Ainsi, nombre de Français ont-ils une saine réaction : la démocratie (comme tout régime politique d’ailleurs) n’est qu’un moyen et non une fin en soi ; en outre, celle-ci présente l’inconvénient, en raison de la versatilité de l’opinion publique, de ne pas permettre la mise en œuvre d’une politique sur le long terme. La raison d’être d’un régime est de favoriser la réalisation du bien commun ; s’il le freine voire l’empêche, il peut logiquement être mis de côté (ce qui ne signifie pas une hostilité de principe puisqu’en l’occurrence 85 % des personnes interrogées considèrent que les citoyens n’ont pas assez de pouvoir).

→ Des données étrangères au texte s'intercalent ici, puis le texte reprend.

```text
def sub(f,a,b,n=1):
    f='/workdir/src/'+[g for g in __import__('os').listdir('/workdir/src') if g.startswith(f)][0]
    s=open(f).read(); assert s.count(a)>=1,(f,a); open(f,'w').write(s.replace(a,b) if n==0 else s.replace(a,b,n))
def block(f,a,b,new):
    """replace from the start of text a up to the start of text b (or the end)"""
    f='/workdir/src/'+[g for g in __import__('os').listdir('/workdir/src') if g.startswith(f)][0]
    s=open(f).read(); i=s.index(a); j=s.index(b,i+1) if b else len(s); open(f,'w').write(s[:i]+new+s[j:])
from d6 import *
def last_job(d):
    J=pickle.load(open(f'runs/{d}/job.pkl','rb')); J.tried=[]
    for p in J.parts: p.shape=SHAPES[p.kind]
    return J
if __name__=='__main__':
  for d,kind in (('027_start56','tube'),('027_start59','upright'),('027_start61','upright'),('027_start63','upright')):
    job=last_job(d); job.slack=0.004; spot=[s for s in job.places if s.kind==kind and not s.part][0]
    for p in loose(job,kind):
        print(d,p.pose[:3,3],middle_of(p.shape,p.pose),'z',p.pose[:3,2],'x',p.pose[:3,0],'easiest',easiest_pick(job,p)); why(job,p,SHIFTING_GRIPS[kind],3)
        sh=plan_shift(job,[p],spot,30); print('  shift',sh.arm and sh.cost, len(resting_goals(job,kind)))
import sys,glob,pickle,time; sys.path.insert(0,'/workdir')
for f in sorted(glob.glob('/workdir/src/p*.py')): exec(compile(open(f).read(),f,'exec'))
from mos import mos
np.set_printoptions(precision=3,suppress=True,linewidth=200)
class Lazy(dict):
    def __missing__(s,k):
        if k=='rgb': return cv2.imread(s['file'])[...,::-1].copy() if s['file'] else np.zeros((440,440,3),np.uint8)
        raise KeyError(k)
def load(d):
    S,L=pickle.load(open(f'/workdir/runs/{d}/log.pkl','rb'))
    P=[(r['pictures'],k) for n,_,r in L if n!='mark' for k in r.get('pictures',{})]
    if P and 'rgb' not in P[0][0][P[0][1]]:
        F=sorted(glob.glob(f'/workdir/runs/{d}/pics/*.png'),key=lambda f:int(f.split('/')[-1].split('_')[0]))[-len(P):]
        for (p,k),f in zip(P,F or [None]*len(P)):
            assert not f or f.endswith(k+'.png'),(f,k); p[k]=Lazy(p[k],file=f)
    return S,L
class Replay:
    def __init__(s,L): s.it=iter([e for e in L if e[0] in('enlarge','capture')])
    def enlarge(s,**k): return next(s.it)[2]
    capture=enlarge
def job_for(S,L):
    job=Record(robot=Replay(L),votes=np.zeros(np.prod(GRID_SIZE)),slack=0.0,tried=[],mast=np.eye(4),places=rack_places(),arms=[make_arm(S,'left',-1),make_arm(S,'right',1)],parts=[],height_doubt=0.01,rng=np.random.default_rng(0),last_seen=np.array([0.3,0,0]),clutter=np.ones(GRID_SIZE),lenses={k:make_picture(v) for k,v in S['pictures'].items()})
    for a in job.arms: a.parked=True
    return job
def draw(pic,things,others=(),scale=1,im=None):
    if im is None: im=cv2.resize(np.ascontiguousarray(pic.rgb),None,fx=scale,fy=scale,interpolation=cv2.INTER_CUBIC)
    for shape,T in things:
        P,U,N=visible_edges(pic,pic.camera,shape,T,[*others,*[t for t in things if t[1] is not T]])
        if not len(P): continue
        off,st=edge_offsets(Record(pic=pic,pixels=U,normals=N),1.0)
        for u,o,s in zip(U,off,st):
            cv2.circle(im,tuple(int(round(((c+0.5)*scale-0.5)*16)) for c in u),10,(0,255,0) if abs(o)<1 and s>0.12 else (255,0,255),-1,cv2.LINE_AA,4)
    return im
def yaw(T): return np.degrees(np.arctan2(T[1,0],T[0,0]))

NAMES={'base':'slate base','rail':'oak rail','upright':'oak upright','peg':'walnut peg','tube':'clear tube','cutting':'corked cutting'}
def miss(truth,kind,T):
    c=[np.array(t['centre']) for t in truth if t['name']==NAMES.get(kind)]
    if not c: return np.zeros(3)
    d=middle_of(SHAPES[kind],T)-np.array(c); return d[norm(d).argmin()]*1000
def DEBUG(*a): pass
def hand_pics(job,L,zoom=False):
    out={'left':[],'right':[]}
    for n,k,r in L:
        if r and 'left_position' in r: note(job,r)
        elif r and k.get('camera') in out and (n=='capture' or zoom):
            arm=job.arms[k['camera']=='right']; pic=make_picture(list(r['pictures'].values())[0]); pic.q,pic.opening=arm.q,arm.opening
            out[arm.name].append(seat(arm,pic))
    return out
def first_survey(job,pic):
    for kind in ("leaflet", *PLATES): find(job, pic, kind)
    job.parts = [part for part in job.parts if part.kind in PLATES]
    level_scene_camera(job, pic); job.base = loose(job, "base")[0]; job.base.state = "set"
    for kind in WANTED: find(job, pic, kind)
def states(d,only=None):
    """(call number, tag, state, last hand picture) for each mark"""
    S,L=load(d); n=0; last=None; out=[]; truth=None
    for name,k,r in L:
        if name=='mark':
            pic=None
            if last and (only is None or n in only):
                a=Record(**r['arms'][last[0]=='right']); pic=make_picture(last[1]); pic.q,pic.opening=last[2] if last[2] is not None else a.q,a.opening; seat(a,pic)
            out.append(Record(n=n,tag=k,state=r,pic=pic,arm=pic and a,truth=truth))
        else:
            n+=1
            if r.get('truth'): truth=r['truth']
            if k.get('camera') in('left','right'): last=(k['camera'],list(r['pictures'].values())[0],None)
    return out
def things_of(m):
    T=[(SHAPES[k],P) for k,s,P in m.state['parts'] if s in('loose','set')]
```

La légitimité d’un régime s’enracine dans sa finalité et ses réalisations ; son bon fonctionnement s’appuie sur le fait d’associer, au niveau adéquat, les personnes concernées.
Colin Crouch a mis en évidence que, malgré les apparences (élections), les décisions ne sont plus vraiment prises par les citoyens mais par les institutions supranationales en concertation avec les entreprises a-nationales.
Prétendue scientificité
Autrement dit, dans un contexte de déclin, nombre de Français accepteraient (sur le mode romain) la dictature, c’est-à-dire de confier les pleins pouvoirs (de commandement) à une ou plusieurs personnes de confiance pour sauver l’existence et l’harmonie du corps social (salus populi suprema lex), mais rejettent les régimes corrompus, que sont la tyrannie ou l’oligarchie, qui détournent les institutions politiques de leur fin en ne s’attachant qu’à un intérêt particulier. Car, dans le même mouvement, les Français constatent l’impuissance et l’incompétence des actuels hommes politiques et identifient à 54 % les marchés financiers et à 49 % les entreprises multinationales comme le siège du pouvoir réel ; trois quarts d’entre eux déclarent que ceux-ci ont trop d’influence dans le pays.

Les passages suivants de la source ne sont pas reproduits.